L.M. : Nous nous sommes demandé si, par respect pour les victimes, il ne valait pas mieux fermer définitivement ce magasin. Puis au contraire, nous nous sommes dit qu’avec cette réouverture nous allions dire aux terroristes que la vie sera toujours plus forte que la barbarie. C’est ce même message que nous a délivré Nir Barkat, le maire de Jérusalem lors de sa visite. Il nous a raconté que quelques heures après l’attentat de la synagogue de Har Nof, les offices reprenaient. Nous avons dès lors redoublé d'efforts pour accélérer les travaux et rouvrir le plus vite possible. Tout le monde a donné le meilleur pour permettre cette réouverture. Nous tenons à rendre un hommage particulier aux forces de police pour leur dévouement et leur efficacité et remercier le gouvernement et tous les élus de Paris pour leurs témoignages de solidarité et leur aide. Sans eux rien n'aurait été possible si rapidement.
"Un service d'ordre sera présent dans le magasin et à l'extérieur afin d'assurer la tranquillité et la sécurité de nos clients."
A.J.: De quelle manière avez-vous rénové ce magasin ?
L.M. : Nous avons pris le parti de changer radicalement son agencement, en y faisant entrer la lumière naturelle et en tentant de le rendre le plus agréable possible. Nous avons fait le choix de ne garder aucune trace de la tragédie. Plutôt que de sanctifier la mort, nous avons fait le choix d’y célébrer la vie. Pour autant, il est hors de question d'effacer ce qui s’est passé. Mais, comme après toutes les autres tragédies que le peuple juif a connues, il s’agit d’avancer et de continuer à vivre.
A.J.: Comment vont aujourd’hui le groupe Hypercacher et ses salariés ?
L.M. : Le groupe Hypercacher nous a été cédé par la famille Emsalem et particulièrement M. Michel Emsalem loué de tous, salariés, clients, fournisseurs. La famille Emsalem joue un rôle essentiel dans la communauté, notamment par la mise à disposition, depuis de nombreuses années, de viande cacher à des prix abordables porte de La Villette. Hypercacher est un des acteurs, autour desquels existe tout un écosystème qui permet à la communauté de consommer cacher. Notre priorité est de retisser encore plus les liens avec tous les partenaires présents dans l’alimentation cacher.

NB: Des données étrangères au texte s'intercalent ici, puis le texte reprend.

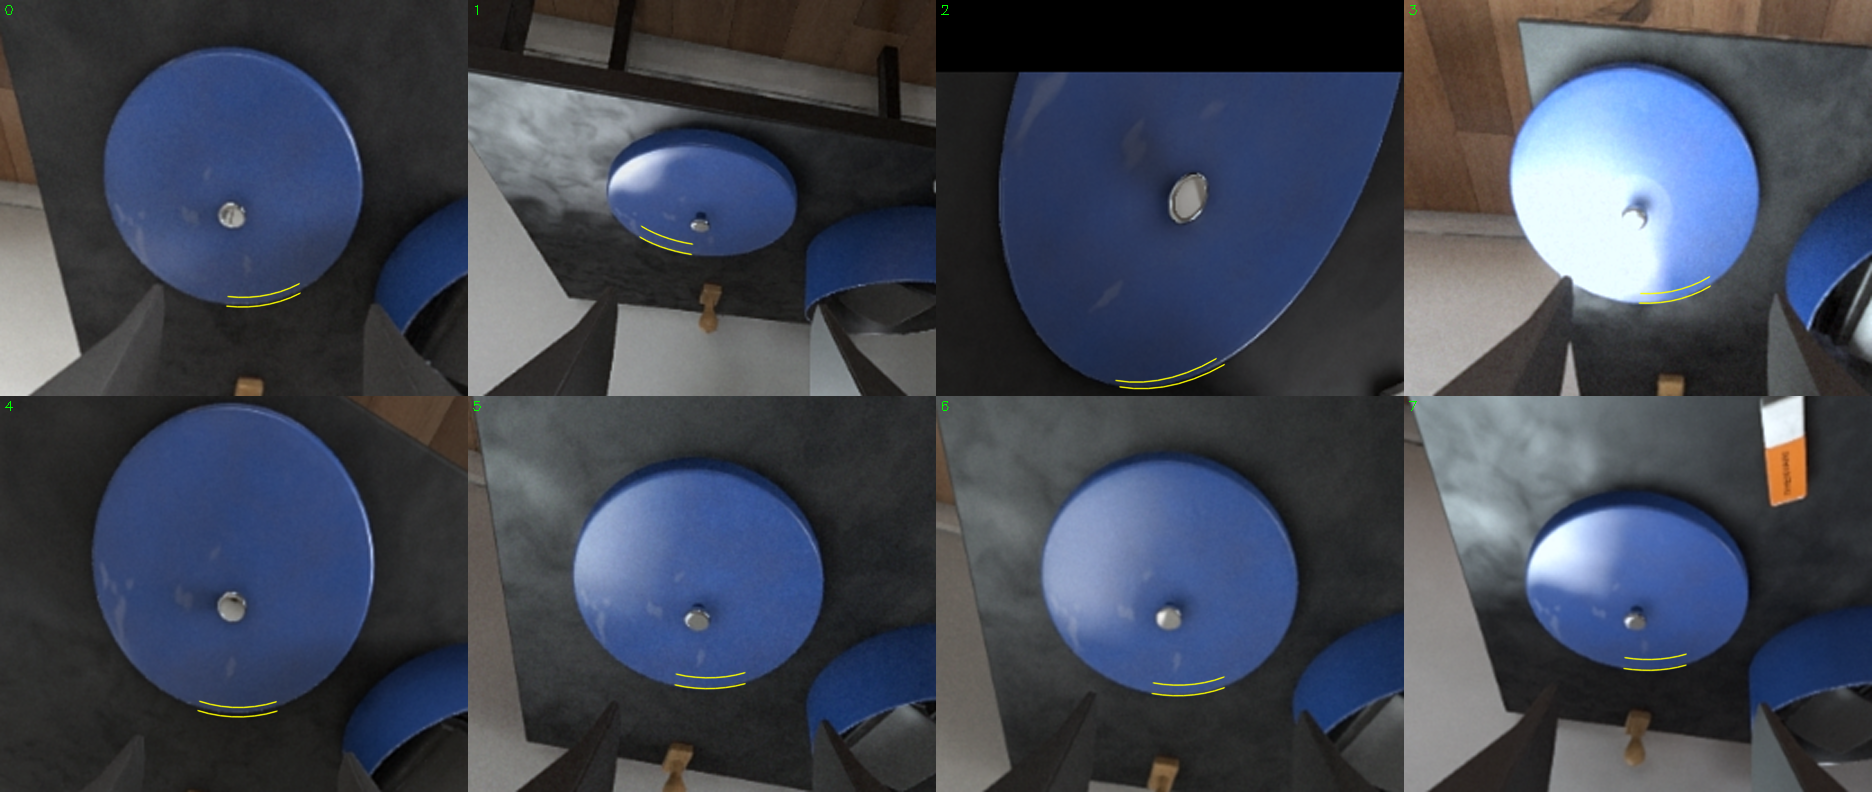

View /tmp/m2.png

Quant aux salariés, ceux qui travaillaient dans le magasin de la porte de Vincennes ainsi que d’autres qui ont vécu l’attentat de près, nous avons souhaité leur laisser tout le temps nécessaire à la reconstruction. Nous les assurons de tout notre soutien et leur laissons l’entière liberté de reprendre ou non leur activité au moment de leur choix. À la réouverture du 15 mars, c’est une équipe nouvelle qui sera mise en place.
A.J.: Comment appréhendez-vous la réouverture, sachant qu’elle devrait susciter la venue d’un grand nombre de curieux ?
L.M. : Nous avons souhaité être accompagnés pour gérer cette réouverture. Un service d'ordre sera présent dans le magasin et à l'extérieur afin d'assurer la tranquillité et la sécurité de nos clients. Hypercacher fait partie du paysage de la communauté juive. Ce qui nous importe, c’est de rendre le magasin Hypercacher à sa clientèle, avec l'aide d'Hachem.